We are beginning to diagnose and heal so-called “mental” illness by reading an audiogram profile and treating the hearing of the patient to alter symptoms and to revise that person’s responses on the next audiogram. We are changing that person’s location in his or her audio geography. When people can hear more like one another, other commonalities in thought and behavior and health appear.
The Basics*
An audiogram is a chart currently considered by audiologists to show a person’s hearing ability. A standard set of symbols represents measurements written on the chart. While testing—and the symbols used to record tests responses—are practically universal, you need to check the key on your audiogram to be sure it fits standard use.
The horizontal axis is a scale of frequencies (pitch) measured in Hertz (Hz) or kiloHertz (kHz, also khz). The vertical axis is a scale of volume of sound or loudness measured in decibels (dB). The low frequencies on the left side start at 125 or 250Hz and usually are tested at 500-Hz or 1,000-Hz intervals up to 8,000Hz or 12,000Hz. It is not unusual for an audiologist to skip some of those frequencies, such as 3 kHz, 5 kHz or anything above 8 kHz. The decibel scale is measured against several opportunities to attempt to hear the sounds because a “threshold” of hearing means “the level of sound that a person can hear on at least 50% of the tests.” It may take a few tries at higher volumes for a person to realize he or she can “tune in” to a lower volume. Ideal testing conditions are created in a sound-proof booth. Strict testing conditions may not be available to some people. Approximate tests can be made at home through computer programs if you have headphones. As I have not been able to check them against good equipment, I am not ready to recommend them.

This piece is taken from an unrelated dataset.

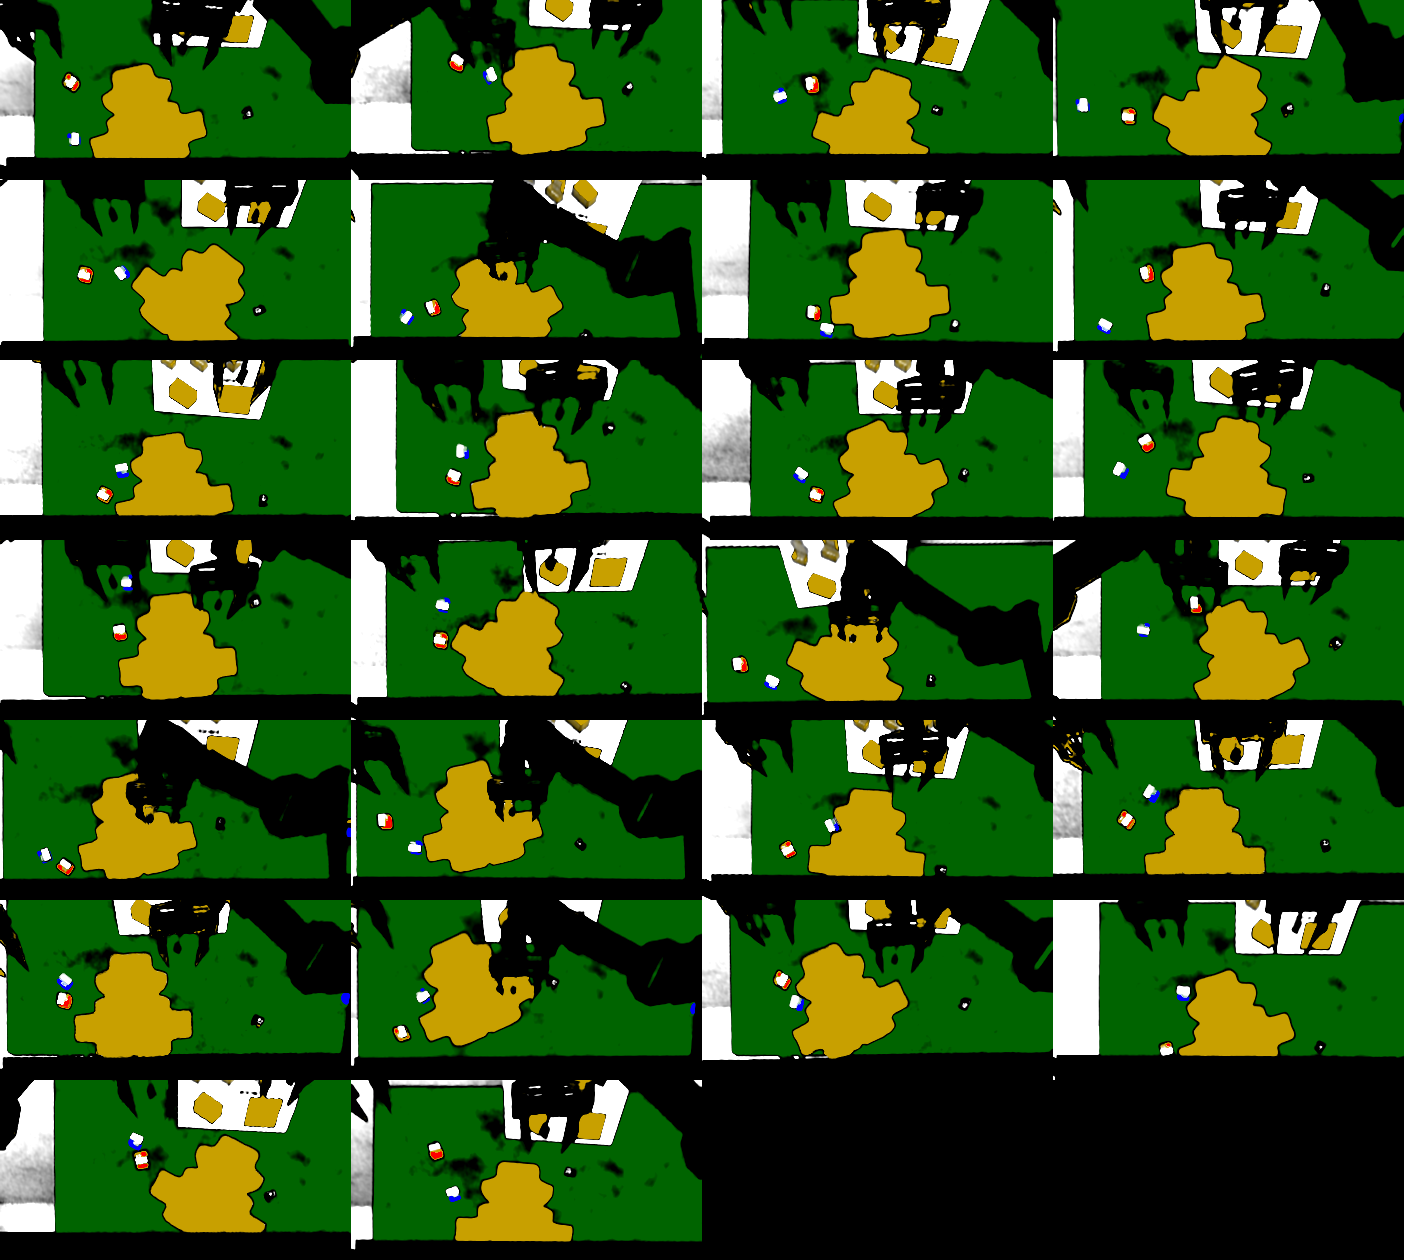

The scale starts at 0 dB, but that does not mean there is no sound generated by the testing equipment. It is the quietest sound a person with “normal hearing” can perceive at least 50% of the time. Some people can hear sound at -10 dB or less.
Testing done with headphones are “air” thresholds as the sound must travel through the air in the ear canal to move the ear drum. Air thresholds for right ear responses are marked with “O” and for the left ear are marked with “X.” Furthermore, the right ear may be recorded in red pen and the left ear may be recorded in blue pen.
Bone-conduction hearing is tested with a vibrator that rests on the mastoid process of the skull (behind the ear). It is held in place by a narrow metal headband. It vibrates the bones, tissues, and fluids within the skull, affecting the cochlea, which is embedded in that bone. Stimulation of the cochlea is said to occur “directly,” while largely bypassing the outer and middle ear structures. Bone-conduction thresholds for the right ear responses are marked with a < symbol and for the left ear with a > symbol.